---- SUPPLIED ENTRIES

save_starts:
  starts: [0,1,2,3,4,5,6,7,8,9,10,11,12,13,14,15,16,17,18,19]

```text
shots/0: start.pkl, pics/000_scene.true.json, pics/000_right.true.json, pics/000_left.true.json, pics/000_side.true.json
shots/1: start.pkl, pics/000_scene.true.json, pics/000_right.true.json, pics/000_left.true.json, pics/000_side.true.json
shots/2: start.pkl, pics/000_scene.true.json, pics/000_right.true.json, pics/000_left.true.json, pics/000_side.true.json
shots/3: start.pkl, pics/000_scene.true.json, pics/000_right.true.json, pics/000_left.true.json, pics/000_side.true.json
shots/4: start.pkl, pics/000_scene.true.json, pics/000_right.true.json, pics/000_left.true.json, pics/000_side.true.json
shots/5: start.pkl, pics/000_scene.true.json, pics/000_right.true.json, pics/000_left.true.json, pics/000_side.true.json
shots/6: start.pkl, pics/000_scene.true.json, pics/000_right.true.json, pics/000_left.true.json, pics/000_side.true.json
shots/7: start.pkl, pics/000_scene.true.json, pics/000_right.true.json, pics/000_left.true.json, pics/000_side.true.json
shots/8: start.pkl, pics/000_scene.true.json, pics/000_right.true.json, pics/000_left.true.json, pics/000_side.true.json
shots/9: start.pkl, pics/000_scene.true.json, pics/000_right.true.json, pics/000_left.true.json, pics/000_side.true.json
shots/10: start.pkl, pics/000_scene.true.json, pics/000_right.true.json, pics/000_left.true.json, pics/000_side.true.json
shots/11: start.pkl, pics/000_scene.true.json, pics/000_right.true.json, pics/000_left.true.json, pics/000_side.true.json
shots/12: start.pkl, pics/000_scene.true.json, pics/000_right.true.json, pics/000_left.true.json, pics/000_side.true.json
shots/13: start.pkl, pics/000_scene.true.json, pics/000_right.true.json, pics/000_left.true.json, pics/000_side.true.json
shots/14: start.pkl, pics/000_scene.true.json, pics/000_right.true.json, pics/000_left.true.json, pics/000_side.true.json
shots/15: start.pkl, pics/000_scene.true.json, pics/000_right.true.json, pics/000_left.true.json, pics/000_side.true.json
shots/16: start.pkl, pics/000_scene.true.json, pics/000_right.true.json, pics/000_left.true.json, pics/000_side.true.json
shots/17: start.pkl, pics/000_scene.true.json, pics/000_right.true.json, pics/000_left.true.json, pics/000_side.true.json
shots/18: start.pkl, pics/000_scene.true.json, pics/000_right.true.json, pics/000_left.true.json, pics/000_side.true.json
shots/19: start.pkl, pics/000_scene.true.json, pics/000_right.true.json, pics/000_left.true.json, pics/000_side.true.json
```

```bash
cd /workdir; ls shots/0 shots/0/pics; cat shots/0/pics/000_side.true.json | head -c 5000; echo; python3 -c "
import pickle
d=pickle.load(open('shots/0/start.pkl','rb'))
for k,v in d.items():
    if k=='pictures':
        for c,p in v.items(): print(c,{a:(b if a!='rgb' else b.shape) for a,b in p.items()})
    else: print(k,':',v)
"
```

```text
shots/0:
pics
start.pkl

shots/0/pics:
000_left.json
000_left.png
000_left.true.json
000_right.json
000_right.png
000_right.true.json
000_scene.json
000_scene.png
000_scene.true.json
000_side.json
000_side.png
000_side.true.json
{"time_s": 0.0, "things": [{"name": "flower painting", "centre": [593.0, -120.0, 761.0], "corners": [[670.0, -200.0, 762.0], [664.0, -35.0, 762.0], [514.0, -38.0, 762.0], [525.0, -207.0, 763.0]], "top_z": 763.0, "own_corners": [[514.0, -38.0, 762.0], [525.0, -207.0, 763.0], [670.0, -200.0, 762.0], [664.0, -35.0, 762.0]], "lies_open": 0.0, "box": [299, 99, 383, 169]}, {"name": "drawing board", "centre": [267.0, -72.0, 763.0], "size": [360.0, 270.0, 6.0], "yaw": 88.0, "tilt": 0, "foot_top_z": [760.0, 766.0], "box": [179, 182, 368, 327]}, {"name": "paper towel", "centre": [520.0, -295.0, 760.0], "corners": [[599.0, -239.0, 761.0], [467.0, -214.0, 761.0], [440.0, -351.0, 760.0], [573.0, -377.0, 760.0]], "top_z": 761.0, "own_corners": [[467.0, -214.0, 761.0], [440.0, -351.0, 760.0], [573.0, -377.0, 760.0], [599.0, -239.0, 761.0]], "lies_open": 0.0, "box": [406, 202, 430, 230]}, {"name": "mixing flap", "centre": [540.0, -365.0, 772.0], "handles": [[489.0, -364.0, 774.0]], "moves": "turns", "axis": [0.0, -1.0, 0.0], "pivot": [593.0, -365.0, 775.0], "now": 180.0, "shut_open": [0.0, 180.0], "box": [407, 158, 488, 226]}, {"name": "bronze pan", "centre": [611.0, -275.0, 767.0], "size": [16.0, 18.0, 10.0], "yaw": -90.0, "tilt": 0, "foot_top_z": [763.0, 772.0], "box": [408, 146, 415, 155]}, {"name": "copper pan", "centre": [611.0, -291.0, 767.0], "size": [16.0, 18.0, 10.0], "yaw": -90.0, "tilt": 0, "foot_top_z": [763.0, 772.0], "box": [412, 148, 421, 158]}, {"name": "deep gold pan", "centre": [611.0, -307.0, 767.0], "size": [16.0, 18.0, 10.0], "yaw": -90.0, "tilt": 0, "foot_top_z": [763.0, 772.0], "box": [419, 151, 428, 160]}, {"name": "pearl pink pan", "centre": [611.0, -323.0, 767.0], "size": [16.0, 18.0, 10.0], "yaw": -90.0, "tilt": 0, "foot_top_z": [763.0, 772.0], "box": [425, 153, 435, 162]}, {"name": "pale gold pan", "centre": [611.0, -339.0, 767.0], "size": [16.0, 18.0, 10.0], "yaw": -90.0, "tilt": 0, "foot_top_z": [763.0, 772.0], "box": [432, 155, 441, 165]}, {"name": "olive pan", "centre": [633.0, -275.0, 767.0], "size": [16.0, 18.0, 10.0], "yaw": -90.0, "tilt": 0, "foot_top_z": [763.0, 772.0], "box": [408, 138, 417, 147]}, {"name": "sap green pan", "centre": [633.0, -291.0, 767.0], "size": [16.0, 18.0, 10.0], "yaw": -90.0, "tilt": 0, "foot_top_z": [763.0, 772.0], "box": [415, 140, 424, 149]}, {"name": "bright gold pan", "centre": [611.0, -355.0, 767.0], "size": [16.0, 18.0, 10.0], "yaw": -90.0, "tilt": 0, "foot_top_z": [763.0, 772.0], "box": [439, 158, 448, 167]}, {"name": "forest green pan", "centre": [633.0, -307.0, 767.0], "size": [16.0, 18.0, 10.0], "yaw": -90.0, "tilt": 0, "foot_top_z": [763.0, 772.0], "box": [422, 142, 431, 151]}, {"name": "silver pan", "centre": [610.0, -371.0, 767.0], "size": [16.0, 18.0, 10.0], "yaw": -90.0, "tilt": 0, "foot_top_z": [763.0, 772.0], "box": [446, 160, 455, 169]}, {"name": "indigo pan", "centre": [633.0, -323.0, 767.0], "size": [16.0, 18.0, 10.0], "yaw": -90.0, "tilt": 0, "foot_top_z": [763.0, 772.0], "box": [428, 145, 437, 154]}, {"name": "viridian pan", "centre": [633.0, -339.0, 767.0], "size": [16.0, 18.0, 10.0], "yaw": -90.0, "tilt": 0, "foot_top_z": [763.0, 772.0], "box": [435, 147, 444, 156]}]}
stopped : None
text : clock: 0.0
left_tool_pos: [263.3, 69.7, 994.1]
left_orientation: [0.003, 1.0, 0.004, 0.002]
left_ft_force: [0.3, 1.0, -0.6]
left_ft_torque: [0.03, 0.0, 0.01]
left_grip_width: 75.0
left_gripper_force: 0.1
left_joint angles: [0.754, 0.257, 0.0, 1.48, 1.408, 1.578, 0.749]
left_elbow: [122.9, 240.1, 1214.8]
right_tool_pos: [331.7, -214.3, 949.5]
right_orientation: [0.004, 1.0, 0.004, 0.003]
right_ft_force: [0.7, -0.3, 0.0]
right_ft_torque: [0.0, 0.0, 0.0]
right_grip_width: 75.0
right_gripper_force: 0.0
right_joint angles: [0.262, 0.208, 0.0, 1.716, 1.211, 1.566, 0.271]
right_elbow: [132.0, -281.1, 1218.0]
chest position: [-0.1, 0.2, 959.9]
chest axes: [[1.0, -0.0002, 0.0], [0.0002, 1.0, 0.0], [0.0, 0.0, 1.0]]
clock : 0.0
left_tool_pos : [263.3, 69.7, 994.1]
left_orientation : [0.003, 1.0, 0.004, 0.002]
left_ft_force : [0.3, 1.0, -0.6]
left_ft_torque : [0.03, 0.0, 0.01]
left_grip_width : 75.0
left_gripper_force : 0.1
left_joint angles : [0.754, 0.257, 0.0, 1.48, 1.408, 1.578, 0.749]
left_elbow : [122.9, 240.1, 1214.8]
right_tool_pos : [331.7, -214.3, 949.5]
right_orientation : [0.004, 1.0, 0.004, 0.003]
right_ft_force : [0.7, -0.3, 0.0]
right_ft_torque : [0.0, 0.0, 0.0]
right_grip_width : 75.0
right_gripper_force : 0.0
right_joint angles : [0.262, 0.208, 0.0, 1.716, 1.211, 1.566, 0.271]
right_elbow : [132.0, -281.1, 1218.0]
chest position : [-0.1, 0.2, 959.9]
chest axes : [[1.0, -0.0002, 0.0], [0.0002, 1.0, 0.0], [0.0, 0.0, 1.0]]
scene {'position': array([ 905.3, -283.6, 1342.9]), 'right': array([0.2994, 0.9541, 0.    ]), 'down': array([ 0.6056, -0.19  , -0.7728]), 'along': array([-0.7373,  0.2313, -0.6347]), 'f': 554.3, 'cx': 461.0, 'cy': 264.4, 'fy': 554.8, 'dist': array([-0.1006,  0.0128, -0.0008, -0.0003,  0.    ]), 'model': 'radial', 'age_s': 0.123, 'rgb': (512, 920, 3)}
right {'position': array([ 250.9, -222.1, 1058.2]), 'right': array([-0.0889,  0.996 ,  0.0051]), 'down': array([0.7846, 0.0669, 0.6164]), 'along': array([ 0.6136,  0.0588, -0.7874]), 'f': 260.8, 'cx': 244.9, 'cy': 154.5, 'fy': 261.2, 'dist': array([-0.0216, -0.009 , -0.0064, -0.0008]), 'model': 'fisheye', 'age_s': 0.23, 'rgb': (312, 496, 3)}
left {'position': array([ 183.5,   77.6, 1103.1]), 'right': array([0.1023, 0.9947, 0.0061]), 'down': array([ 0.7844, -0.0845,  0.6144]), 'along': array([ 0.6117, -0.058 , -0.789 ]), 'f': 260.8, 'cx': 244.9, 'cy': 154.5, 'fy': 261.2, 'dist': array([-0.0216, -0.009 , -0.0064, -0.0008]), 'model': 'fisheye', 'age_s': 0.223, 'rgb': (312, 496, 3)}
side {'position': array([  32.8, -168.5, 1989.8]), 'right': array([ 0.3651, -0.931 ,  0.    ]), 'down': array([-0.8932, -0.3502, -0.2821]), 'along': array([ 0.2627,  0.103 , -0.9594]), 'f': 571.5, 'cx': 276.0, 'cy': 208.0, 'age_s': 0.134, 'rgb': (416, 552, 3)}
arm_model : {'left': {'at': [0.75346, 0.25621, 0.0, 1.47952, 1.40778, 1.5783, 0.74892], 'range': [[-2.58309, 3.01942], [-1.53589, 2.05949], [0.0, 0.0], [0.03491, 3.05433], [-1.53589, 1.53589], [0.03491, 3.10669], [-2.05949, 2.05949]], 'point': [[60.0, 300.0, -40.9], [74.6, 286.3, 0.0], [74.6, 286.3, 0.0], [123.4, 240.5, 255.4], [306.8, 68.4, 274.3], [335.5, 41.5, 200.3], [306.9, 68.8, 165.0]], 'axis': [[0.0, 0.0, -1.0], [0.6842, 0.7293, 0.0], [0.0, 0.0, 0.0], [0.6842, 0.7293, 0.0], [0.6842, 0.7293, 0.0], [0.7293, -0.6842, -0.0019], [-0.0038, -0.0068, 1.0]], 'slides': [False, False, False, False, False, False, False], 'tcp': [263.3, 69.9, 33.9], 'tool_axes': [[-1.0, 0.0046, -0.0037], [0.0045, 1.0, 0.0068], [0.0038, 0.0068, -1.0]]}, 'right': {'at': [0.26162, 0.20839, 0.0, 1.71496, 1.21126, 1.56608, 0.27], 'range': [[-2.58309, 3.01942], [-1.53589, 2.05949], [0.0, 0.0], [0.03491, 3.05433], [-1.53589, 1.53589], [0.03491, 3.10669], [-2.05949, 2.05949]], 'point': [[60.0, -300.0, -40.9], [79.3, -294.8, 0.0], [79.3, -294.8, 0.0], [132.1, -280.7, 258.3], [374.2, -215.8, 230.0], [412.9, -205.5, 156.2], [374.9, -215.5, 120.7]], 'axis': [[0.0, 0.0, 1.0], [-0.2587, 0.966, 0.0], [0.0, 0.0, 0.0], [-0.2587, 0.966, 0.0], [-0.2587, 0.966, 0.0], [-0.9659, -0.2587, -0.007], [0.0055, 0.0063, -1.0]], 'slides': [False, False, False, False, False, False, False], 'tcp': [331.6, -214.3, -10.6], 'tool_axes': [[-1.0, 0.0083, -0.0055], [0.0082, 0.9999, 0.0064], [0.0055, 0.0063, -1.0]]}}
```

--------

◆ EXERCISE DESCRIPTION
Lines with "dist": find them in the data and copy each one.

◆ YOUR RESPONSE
scene {'position': array([ 905.3, -283.6, 1342.9]), 'right': array([0.2994, 0.9541, 0.    ]), 'down': array([ 0.6056, -0.19  , -0.7728]), 'along': array([-0.7373,  0.2313, -0.6347]), 'f': 554.3, 'cx': 461.0, 'cy': 264.4, 'fy': 554.8, 'dist': array([-0.1006,  0.0128, -0.0008, -0.0003,  0.    ]), 'model': 'radial', 'age_s': 0.123, 'rgb': (512, 920, 3)}
right {'position': array([ 250.9, -222.1, 1058.2]), 'right': array([-0.0889,  0.996 ,  0.0051]), 'down': array([0.7846, 0.0669, 0.6164]), 'along': array([ 0.6136,  0.0588, -0.7874]), 'f': 260.8, 'cx': 244.9, 'cy': 154.5, 'fy': 261.2, 'dist': array([-0.0216, -0.009 , -0.0064, -0.0008]), 'model': 'fisheye', 'age_s': 0.23, 'rgb': (312, 496, 3)}
left {'position': array([ 183.5,   77.6, 1103.1]), 'right': array([0.1023, 0.9947, 0.0061]), 'down': array([ 0.7844, -0.0845,  0.6144]), 'along': array([ 0.6117, -0.058 , -0.789 ]), 'f': 260.8, 'cx': 244.9, 'cy': 154.5, 'fy': 261.2, 'dist': array([-0.0216, -0.009 , -0.0064, -0.0008]), 'model': 'fisheye', 'age_s': 0.223, 'rgb': (312, 496, 3)}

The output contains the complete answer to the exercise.